Хоть он и считался духом левой стороны, он никогда высоко не ставил аффектацию сюжетчиков, их пристрастие к доскам и камешкам, их разговоры о нити, их благоговение перед своей маленькой коллекцией священных инструментов. Он терпел голос челнока, терпел дерущий уши рев рога, терпел стук ткацкого станка. Наедине с собой закатывал в молодости глаза, вспоминая разговоры о змеях и мечах. Он произносил положенные слова, хоть они и застревали у него в горле. Сносил надувательство Рацио с двумя ладами. Но его терпение имело свой предел.

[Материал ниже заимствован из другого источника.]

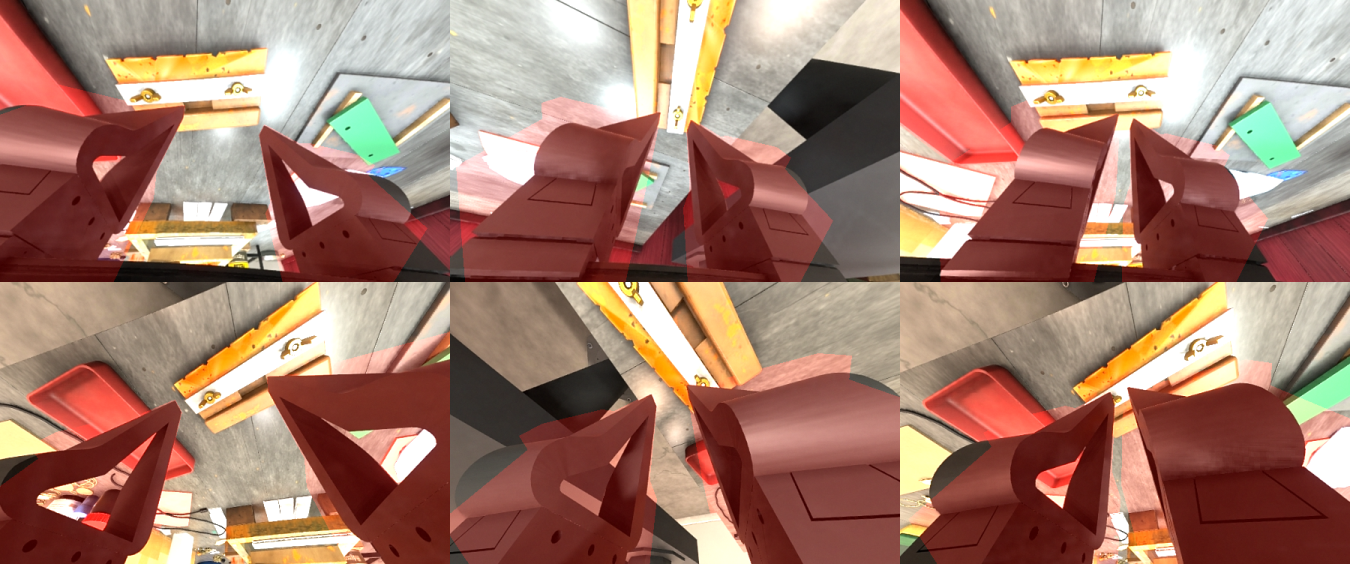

Он положил ладони на скамью под собой и провел ими по прохладному волокну старого дерева. Его бороздки и гребни раздосадовали его, как и еле ощутимая выемка, которая образовалась от того, что он сидел тут из года в год. Эти неровности не имели ничего общего с чистыми копиями, выходившими из-под его пера. Его копии всегда были точны, и теперь, запертые в горе, они останутся точны на веки вечные. Он все, что ему говорили, исполнял в точности. Его нельзя было упрекнуть ни в единой помарке.
Гадд взял свою лампу и вышел в прихожую. Там, за шторами, потушил свет и стоял, окруженный пустым безмолвием. Оно было чистым, незамутненным и правдивым – его не тревожила ни боль сердец, ни стук кулаков, ни крики противников. Оно покоилось по-могильному тихо, готовое принять кровь, которую он в нем прольет.